The COVID-19 pandemic has had many impacts on M&A activity and IT due diligence. The pace of deals has slowed, and some transactions that were in-process at the start of the outbreak have been canceled.
Two main issues are currently affecting the smaller deals that often involve companies with higher levels of technology and compliance risk.
The first is the current impracticality of business travel. The CEO of the travel website Kayak says a business travel recovery has “a long way to go” and believes business travel may never return to pre-pandemic levels. This means that the opportunity for a site visit, usually a vital component of the IT due diligence process, may not exist. Even if a site visit is possible, the employees at many companies are working remotely.

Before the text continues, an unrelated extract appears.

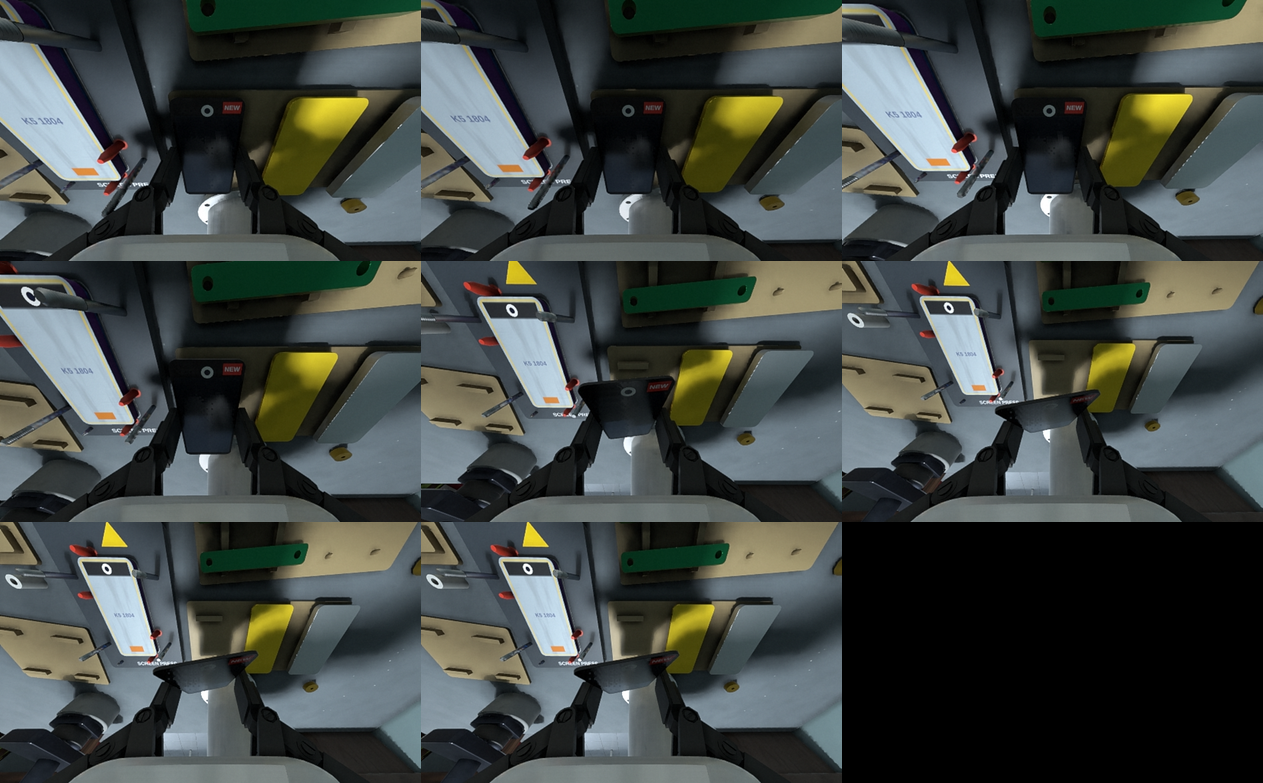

The second is the anecdotal evidence that many deals happening now involve companies in financial distress being acquired by competitors. Therefore, the deals are time-sensitive, and due diligence will need to be focused and abbreviated.
Though not ideal, there are ways to address both of these issues.
Without a site visit, you’ll have to accept the fact that you won’t get the benefits of developing rapport with the target company’s staff. You also won’t be able to easily adapt your IT due diligence based on what you see on-site by walking through the workspace, server rooms, etc.
The widespread availability of videoconferencing software can help. Instead of in-person discussions occurring at a relatively leisurely pace, you’ll need to have more in-depth conversations over Zoom, etc.
To replace walkthroughs, consider working with your contact at the target to use a technology like FaceTime to do a virtual inspection of the facilities. This is not the preferred approach, and you’ll be at the mercy of the person you’re working with to show you everything relevant, but it’s better than nothing.
Another ramification of this approach is that there will most likely need to be greater transparency about the process with the staff at the target. It’s typical to develop a cover story about the reason for a site visit (“considering a partnership” or “auditing our security”), but this may not be feasible with a remote approach that ends up being so probing in such a short amount of time.
When it comes to the potentially abbreviated timeline, you’ll be forced to focus on the high-risk areas of the company. You may only have only a day or two for IT due diligence. These items will be specific to each transaction, but here are some typical focus areas:
Products and Services
You’ll need to understand the goal of the acquisition. Is it to add new products or services to the acquirer’s offerings, or is it to acquire the target’s customers and move them to the purchaser’s service? Are the target’s products and services compatible with the acquirer’s? Are there features that would need to be added to the acquirer’s products to maintain customer satisfaction? Does the acquirer have in-house expertise in the technology, allowing for synergies and reducing the risk of departing employees at the target?
Has the company ever been the victim of a cyberattack or data breach? If so, what was done to address any associated vulnerabilities going forward? Is cyber insurance in place? If so, was the prior incident disclosed in the policy application? If not disclosed, the policy may not provide the desired level of protection. Does the target’s IT staff seem to have a good awareness of security best practices? If the target is a healthcare company in the US, have they performed a proper HIPAA risk analysis? If the target deals with customers from the European Union, how have they addressed requirements under the GDPR?
Source Code Review
A brief source code review may be the only option, so the person performing the IT due diligence will have to rely as much on how the code is explained by the developers as on any detailed review by themselves or a third-party expert. Do the developers seem to have a good handle on the organization of the code? Are you confident they are the ones who originally wrote it?
Intellectual Property Ownership / Non-competes
This is one of the most important things to investigate. Was any software represented as being owned by the target developed by contractors or consultants? If so, review copies of any associated agreements to be sure the target company properly structured the relationship to retain ownership of the developments. Have the employees signed non-compete agreements? A fast-paced acquisition may well create concern among the target’s employees, and some may leave. Are there any restrictions on employee competition?
Software licensing is a common high-risk area. Focus on any expensive tools being used, such as enterprise-class databases and server operating systems. If these are not correctly licensed, other licensing concerns are probably lurking at the target.
It will be impossible for such limited IT due diligence to identify every risk. The acquiring company should consider adding items not always part of the representations and warranties section of the purchase agreement to cover IP ownership, security best practices, absence of past cyberattacks, etc.
Although a remote, abbreviated IT due diligence process is not ideal, it may be unavoidable during the COVID-19 pandemic. A thoughtful, prioritized approach provides the best chance to quickly identify any areas that could threaten the long-term` success of the transaction.